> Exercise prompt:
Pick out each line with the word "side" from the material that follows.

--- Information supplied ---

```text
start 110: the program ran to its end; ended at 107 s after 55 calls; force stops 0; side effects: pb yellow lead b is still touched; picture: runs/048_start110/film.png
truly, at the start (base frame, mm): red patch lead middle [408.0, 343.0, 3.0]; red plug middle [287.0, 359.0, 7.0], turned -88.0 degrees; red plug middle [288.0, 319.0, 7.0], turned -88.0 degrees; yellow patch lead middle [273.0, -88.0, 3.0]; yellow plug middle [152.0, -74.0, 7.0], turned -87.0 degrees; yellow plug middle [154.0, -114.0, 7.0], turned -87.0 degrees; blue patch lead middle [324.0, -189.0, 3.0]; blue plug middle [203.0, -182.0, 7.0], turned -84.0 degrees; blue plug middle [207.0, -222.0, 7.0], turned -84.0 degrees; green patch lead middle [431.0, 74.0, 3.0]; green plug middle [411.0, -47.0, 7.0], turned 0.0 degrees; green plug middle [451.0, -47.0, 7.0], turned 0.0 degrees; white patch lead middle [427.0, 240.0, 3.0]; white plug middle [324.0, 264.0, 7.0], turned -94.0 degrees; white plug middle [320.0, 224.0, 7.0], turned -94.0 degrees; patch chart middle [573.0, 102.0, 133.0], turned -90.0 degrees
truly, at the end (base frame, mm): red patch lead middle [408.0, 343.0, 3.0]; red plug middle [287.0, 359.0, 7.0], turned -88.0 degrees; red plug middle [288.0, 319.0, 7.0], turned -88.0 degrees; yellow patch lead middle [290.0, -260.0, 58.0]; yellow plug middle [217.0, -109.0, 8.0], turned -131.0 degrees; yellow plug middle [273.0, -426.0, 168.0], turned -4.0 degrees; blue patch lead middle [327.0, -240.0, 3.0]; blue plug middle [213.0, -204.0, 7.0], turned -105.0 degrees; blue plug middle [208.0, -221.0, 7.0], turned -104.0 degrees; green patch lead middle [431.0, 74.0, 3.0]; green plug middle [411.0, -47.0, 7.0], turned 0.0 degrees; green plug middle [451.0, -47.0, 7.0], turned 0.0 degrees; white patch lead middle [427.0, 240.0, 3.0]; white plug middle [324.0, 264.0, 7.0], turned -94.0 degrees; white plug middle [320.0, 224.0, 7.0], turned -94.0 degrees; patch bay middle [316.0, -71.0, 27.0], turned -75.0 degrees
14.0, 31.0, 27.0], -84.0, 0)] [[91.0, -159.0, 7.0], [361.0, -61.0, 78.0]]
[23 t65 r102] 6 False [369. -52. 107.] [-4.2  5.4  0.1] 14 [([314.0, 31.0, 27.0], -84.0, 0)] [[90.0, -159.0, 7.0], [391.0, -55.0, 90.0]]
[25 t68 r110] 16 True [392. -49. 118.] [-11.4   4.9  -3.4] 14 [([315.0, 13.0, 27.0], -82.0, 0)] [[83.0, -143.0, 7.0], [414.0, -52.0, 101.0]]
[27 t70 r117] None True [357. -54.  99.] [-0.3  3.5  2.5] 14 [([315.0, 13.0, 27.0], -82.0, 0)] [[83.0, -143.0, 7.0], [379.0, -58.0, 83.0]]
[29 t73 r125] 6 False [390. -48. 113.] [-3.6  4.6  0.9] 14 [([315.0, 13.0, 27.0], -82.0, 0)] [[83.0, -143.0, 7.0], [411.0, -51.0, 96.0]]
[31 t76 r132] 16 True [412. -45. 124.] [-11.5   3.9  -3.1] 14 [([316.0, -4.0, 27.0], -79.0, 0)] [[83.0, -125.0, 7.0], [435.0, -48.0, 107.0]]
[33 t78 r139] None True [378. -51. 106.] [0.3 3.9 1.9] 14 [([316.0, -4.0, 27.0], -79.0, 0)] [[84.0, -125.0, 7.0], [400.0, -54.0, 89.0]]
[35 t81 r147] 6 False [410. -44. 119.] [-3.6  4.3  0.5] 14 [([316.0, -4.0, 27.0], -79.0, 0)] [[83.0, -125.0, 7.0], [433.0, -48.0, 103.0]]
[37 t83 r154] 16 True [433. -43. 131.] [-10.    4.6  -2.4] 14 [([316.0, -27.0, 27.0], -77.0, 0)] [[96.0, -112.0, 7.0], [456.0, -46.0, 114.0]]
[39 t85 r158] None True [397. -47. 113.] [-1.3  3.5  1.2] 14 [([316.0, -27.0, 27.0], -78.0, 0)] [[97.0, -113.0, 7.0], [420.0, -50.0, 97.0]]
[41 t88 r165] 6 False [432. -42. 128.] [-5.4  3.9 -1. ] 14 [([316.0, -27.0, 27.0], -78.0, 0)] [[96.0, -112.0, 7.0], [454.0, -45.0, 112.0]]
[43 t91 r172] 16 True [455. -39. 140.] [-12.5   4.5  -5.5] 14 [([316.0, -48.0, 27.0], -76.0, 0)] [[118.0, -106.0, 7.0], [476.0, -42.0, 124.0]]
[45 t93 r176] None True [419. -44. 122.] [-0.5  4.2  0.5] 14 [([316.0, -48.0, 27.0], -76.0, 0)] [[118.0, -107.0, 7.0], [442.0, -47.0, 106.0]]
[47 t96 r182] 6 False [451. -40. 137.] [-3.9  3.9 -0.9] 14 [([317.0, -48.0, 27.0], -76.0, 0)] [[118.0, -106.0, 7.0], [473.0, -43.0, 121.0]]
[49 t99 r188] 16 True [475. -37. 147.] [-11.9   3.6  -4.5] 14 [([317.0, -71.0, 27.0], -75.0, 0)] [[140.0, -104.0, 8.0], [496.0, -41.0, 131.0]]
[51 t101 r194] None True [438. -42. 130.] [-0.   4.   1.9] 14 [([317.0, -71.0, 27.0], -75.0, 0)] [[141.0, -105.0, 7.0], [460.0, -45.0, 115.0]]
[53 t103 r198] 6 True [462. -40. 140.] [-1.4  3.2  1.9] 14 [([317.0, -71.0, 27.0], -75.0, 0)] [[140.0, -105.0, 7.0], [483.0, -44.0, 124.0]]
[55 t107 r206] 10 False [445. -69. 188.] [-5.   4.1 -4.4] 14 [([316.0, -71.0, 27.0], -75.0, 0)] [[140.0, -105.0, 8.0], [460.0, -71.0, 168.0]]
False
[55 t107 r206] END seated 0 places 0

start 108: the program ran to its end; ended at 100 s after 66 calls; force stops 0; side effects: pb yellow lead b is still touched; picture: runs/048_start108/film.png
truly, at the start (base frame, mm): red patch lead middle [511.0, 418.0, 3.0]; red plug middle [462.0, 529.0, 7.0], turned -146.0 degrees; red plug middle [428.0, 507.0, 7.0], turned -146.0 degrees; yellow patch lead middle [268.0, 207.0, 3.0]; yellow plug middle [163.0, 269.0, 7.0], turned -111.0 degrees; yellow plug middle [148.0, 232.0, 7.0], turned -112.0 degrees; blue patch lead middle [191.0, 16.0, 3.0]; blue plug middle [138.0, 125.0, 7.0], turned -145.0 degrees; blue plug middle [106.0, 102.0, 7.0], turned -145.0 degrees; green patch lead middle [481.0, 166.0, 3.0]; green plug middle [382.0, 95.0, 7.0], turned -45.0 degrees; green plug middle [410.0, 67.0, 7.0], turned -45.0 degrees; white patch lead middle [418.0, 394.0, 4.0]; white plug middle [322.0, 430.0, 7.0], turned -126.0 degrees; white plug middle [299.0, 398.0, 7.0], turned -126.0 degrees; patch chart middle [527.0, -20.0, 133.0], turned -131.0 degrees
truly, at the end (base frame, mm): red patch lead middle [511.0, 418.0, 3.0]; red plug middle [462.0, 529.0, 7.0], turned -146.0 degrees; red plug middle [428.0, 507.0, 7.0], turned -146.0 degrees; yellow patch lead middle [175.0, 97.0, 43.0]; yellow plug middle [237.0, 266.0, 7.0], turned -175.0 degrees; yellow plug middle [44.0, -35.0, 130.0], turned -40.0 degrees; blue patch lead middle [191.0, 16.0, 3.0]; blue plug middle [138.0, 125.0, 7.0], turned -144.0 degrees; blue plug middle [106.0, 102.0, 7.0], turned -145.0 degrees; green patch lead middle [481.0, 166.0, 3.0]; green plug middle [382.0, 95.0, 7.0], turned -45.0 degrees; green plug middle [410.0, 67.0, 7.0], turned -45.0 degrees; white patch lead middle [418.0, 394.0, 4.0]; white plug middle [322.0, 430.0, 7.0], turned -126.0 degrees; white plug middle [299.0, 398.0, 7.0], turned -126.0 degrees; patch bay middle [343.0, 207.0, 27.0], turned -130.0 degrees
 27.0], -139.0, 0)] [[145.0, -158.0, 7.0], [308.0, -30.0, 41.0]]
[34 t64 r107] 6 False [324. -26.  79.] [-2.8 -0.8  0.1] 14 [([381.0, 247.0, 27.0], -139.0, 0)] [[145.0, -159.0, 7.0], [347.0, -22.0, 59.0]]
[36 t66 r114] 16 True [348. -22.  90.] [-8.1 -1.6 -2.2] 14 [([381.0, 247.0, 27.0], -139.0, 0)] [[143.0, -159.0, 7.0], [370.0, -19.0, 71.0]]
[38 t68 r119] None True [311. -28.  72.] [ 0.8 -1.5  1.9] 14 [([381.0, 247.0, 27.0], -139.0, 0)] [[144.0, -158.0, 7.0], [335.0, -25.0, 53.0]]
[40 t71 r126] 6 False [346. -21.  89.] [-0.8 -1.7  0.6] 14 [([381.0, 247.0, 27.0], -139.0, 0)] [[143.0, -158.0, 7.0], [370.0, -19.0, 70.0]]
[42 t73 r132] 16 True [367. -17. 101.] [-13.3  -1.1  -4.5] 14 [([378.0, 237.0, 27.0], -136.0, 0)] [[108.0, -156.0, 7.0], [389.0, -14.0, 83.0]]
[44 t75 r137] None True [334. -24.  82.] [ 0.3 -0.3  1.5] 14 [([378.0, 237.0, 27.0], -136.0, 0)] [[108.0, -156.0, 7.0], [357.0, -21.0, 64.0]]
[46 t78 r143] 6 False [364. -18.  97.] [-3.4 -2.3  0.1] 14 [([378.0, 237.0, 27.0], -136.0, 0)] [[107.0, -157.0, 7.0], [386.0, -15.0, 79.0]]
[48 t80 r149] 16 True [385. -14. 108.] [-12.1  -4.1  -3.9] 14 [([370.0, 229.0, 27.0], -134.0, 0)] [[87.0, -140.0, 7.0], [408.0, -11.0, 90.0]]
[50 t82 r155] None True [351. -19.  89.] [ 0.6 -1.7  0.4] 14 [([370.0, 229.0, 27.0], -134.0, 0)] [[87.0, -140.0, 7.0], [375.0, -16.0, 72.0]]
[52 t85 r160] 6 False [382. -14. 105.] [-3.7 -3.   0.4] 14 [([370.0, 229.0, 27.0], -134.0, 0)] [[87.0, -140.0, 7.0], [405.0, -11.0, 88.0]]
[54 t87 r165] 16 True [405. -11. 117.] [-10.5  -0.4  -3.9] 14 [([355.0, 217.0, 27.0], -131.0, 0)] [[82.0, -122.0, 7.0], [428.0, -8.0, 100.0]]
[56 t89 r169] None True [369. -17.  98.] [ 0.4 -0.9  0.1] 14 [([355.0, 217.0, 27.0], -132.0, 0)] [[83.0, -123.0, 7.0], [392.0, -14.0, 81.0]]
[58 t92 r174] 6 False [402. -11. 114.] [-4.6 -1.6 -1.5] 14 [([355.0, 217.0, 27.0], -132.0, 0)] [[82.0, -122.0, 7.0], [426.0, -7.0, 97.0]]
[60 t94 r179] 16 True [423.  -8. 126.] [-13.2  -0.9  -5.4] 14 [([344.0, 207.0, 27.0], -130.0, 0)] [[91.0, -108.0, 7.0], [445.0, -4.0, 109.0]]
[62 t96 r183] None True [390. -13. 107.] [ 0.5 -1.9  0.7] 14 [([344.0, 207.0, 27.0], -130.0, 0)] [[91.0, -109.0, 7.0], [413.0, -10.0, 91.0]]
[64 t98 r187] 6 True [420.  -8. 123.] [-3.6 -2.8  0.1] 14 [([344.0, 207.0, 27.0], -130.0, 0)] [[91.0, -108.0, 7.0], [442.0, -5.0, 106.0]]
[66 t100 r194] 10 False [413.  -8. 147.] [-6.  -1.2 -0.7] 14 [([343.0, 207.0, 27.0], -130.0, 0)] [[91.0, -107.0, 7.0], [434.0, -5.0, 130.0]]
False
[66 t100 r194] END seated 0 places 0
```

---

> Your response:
start 110: the program ran to its end; ended at 107 s after 55 calls; force stops 0; side effects: pb yellow lead b is still touched; picture: runs/048_start110/film.png
start 108: the program ran to its end; ended at 100 s after 66 calls; force stops 0; side effects: pb yellow lead b is still touched; picture: runs/048_start108/film.png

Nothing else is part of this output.